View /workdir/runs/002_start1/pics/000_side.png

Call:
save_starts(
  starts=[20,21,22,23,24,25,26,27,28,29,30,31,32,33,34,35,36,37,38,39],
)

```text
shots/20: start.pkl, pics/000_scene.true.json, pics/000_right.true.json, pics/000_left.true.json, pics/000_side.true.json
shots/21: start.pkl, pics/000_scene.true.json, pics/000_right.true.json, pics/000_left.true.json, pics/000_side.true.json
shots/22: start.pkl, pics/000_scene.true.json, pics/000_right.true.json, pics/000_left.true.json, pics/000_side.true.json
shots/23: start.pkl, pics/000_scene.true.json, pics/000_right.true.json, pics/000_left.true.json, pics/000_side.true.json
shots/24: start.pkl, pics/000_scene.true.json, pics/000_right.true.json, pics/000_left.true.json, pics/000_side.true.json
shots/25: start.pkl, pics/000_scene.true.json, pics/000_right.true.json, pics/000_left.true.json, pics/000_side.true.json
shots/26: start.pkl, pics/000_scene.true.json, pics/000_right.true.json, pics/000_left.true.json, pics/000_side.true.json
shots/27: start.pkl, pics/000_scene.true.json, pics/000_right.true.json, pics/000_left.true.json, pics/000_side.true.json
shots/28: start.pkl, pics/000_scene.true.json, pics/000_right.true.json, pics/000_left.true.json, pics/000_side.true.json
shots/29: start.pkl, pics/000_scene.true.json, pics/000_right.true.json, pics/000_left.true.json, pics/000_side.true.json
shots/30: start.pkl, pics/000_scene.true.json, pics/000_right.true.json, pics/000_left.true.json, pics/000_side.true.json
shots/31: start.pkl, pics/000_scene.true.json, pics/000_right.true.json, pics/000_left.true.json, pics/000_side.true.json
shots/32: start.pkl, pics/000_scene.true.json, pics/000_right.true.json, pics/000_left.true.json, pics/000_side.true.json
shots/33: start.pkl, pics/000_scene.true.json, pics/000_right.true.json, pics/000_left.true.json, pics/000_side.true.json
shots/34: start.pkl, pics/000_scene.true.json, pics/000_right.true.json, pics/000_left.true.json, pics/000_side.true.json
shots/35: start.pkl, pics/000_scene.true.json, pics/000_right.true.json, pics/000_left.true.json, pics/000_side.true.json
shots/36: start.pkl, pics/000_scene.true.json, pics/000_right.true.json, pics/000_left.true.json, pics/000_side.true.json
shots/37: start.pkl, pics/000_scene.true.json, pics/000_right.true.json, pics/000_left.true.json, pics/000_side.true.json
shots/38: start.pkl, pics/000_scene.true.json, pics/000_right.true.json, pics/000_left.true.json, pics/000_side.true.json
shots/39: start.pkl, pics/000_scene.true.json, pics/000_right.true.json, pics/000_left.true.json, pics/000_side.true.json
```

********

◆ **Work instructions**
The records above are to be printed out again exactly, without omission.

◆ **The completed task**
View /workdir/runs/002_start1/pics/000_side.png

Call:
save_starts(
  starts=[20,21,22,23,24,25,26,27,28,29,30,31,32,33,34,35,36,37,38,39],
)

```text
shots/20: start.pkl, pics/000_scene.true.json, pics/000_right.true.json, pics/000_left.true.json, pics/000_side.true.json
shots/21: start.pkl, pics/000_scene.true.json, pics/000_right.true.json, pics/000_left.true.json, pics/000_side.true.json
shots/22: start.pkl, pics/000_scene.true.json, pics/000_right.true.json, pics/000_left.true.json, pics/000_side.true.json
shots/23: start.pkl, pics/000_scene.true.json, pics/000_right.true.json, pics/000_left.true.json, pics/000_side.true.json
shots/24: start.pkl, pics/000_scene.true.json, pics/000_right.true.json, pics/000_left.true.json, pics/000_side.true.json
shots/25: start.pkl, pics/000_scene.true.json, pics/000_right.true.json, pics/000_left.true.json, pics/000_side.true.json
shots/26: start.pkl, pics/000_scene.true.json, pics/000_right.true.json, pics/000_left.true.json, pics/000_side.true.json
shots/27: start.pkl, pics/000_scene.true.json, pics/000_right.true.json, pics/000_left.true.json, pics/000_side.true.json
shots/28: start.pkl, pics/000_scene.true.json, pics/000_right.true.json, pics/000_left.true.json, pics/000_side.true.json
shots/29: start.pkl, pics/000_scene.true.json, pics/000_right.true.json, pics/000_left.true.json, pics/000_side.true.json
shots/30: start.pkl, pics/000_scene.true.json, pics/000_right.true.json, pics/000_left.true.json, pics/000_side.true.json
shots/31: start.pkl, pics/000_scene.true.json, pics/000_right.true.json, pics/000_left.true.json, pics/000_side.true.json
shots/32: start.pkl, pics/000_scene.true.json, pics/000_right.true.json, pics/000_left.true.json, pics/000_side.true.json
shots/33: start.pkl, pics/000_scene.true.json, pics/000_right.true.json, pics/000_left.true.json, pics/000_side.true.json
shots/34: start.pkl, pics/000_scene.true.json, pics/000_right.true.json, pics/000_left.true.json, pics/000_side.true.json
shots/35: start.pkl, pics/000_scene.true.json, pics/000_right.true.json, pics/000_left.true.json, pics/000_side.true.json
shots/36: start.pkl, pics/000_scene.true.json, pics/000_right.true.json, pics/000_left.true.json, pics/000_side.true.json
shots/37: start.pkl, pics/000_scene.true.json, pics/000_right.true.json, pics/000_left.true.json, pics/000_side.true.json
shots/38: start.pkl, pics/000_scene.true.json, pics/000_right.true.json, pics/000_left.true.json, pics/000_side.true.json
shots/39: start.pkl, pics/000_scene.true.json, pics/000_right.true.json, pics/000_left.true.json, pics/000_side.true.json
```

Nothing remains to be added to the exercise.